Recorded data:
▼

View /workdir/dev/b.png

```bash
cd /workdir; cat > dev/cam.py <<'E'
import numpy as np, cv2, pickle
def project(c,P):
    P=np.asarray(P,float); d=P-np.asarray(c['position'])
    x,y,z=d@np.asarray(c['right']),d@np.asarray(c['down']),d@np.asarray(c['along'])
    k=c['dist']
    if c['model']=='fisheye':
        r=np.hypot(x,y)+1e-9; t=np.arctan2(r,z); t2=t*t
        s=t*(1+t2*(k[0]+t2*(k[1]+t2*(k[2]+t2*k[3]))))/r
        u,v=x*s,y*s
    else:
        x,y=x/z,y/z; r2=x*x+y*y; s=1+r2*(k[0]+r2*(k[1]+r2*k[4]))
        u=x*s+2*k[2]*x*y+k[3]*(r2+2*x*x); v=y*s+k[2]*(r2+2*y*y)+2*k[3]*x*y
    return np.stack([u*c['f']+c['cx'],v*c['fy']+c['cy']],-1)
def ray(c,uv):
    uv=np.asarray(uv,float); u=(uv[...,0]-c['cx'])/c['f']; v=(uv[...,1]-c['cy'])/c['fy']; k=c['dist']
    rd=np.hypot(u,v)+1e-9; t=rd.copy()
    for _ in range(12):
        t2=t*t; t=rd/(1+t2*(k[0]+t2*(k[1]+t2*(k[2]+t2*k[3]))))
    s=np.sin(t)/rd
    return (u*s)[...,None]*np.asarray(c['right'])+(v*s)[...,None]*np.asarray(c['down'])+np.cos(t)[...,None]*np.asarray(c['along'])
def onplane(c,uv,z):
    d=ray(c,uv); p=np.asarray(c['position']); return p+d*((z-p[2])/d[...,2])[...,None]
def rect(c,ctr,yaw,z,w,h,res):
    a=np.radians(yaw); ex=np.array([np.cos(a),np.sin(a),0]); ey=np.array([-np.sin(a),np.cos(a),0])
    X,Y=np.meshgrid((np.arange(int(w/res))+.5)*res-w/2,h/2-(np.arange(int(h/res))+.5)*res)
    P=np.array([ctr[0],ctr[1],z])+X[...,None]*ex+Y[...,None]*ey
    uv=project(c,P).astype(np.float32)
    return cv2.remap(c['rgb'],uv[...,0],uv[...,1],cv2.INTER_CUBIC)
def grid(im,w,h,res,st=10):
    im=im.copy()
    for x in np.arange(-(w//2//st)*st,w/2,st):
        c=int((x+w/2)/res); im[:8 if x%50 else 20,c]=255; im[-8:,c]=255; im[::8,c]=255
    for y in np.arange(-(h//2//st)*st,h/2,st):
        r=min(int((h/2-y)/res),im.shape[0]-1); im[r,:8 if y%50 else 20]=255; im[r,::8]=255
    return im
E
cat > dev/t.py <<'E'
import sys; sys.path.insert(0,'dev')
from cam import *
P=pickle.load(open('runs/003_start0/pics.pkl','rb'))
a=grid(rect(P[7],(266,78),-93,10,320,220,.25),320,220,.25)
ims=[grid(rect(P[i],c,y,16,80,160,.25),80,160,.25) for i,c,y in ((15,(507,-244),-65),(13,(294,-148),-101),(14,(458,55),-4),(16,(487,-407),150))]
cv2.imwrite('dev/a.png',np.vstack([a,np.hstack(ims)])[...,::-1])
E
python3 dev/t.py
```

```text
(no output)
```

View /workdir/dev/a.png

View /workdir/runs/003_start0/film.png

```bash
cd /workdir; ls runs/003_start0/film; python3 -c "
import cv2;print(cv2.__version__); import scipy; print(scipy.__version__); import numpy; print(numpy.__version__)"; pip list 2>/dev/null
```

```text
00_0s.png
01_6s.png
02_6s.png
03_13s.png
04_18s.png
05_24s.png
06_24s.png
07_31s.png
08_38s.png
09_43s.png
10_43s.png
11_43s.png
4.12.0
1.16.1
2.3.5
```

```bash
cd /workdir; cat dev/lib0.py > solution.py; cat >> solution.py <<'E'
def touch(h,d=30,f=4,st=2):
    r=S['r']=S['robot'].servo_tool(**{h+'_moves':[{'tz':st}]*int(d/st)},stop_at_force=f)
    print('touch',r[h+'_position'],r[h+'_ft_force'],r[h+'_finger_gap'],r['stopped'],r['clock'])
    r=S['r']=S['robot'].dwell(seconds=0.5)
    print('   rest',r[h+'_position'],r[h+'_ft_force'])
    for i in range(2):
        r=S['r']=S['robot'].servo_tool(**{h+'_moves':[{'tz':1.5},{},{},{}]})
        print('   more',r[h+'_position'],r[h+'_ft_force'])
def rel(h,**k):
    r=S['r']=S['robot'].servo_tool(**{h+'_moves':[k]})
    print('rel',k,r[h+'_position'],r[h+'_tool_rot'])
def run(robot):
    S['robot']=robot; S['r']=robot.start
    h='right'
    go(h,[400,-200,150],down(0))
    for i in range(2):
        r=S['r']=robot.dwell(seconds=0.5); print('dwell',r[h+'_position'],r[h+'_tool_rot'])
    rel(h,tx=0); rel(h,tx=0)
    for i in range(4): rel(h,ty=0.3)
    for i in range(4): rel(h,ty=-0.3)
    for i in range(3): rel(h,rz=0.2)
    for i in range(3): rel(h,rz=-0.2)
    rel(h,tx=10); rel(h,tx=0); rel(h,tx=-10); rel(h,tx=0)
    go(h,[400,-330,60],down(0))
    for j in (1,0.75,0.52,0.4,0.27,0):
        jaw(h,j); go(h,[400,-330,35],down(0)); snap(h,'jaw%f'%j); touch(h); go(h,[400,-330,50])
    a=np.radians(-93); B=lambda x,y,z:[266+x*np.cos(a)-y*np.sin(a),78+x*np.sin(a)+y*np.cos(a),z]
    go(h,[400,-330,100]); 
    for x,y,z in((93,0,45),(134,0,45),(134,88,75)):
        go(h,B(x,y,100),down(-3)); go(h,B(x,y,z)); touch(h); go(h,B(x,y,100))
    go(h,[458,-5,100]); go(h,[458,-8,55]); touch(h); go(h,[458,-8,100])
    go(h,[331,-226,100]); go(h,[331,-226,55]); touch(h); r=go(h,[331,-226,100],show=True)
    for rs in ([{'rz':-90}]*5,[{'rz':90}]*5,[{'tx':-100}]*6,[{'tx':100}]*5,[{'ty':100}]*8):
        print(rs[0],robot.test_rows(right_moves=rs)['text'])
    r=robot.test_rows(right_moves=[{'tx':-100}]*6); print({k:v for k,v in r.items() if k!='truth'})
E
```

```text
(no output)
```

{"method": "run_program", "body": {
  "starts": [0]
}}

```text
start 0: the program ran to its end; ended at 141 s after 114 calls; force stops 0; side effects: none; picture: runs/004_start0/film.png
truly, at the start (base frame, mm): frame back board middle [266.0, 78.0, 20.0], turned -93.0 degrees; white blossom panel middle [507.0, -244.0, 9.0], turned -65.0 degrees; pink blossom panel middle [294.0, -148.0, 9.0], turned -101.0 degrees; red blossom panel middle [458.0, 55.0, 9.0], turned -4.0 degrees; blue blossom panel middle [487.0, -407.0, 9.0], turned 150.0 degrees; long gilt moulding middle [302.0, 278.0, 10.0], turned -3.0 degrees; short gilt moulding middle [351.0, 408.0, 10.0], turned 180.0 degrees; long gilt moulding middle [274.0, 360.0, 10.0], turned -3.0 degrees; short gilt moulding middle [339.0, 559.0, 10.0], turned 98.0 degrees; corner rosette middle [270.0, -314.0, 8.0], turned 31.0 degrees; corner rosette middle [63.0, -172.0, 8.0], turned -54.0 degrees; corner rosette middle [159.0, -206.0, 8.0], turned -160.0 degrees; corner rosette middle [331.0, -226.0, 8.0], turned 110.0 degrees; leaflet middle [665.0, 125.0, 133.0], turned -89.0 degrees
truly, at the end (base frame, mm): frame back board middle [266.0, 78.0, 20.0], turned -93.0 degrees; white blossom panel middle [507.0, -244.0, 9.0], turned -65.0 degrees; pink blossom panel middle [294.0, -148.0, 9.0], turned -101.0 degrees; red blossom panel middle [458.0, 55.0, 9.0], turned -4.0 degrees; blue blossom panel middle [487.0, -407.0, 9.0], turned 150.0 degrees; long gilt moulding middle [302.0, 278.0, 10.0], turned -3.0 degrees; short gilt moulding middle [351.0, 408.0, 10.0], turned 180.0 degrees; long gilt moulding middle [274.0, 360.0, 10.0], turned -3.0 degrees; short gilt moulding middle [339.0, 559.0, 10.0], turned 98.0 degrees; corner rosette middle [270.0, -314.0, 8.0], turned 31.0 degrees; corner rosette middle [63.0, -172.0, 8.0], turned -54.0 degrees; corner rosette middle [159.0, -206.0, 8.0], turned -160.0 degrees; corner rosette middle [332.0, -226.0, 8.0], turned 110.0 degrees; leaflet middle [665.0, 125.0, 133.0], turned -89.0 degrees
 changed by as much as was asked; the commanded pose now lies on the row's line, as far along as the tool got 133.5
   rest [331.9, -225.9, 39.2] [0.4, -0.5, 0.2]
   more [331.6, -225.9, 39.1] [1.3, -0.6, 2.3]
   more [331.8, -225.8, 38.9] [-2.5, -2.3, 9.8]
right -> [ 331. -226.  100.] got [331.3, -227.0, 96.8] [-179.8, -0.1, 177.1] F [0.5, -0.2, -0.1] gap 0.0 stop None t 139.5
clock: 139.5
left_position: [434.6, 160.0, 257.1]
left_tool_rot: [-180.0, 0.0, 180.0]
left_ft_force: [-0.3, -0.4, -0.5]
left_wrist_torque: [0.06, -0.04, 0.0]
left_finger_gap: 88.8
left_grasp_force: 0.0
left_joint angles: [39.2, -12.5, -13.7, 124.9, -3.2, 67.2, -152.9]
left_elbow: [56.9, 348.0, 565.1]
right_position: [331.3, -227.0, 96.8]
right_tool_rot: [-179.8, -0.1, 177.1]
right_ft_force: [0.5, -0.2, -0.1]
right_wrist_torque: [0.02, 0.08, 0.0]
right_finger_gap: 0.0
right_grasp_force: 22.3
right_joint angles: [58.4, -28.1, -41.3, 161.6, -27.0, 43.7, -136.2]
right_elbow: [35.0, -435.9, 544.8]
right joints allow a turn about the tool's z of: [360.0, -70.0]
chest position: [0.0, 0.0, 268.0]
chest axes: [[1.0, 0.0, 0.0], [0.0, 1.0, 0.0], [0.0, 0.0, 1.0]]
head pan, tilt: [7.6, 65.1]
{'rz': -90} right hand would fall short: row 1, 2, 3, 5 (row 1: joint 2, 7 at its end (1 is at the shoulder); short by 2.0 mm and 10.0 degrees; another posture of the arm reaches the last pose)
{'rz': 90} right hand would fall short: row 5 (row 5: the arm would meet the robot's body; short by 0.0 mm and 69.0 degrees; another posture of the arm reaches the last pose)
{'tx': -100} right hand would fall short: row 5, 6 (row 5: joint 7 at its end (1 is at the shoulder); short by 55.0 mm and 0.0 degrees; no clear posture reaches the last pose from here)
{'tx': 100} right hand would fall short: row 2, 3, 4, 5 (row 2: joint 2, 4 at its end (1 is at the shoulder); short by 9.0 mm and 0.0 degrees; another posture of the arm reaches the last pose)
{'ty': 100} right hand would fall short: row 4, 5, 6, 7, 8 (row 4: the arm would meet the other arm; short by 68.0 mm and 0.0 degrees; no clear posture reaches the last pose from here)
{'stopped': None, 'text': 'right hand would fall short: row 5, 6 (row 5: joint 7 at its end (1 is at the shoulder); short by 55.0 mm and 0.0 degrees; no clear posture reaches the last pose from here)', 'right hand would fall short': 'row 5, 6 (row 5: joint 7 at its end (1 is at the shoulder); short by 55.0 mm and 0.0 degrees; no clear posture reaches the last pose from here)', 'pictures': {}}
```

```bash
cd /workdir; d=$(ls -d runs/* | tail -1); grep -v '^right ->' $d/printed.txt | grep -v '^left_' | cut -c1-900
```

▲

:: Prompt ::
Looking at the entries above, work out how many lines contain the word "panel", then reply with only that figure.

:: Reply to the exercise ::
2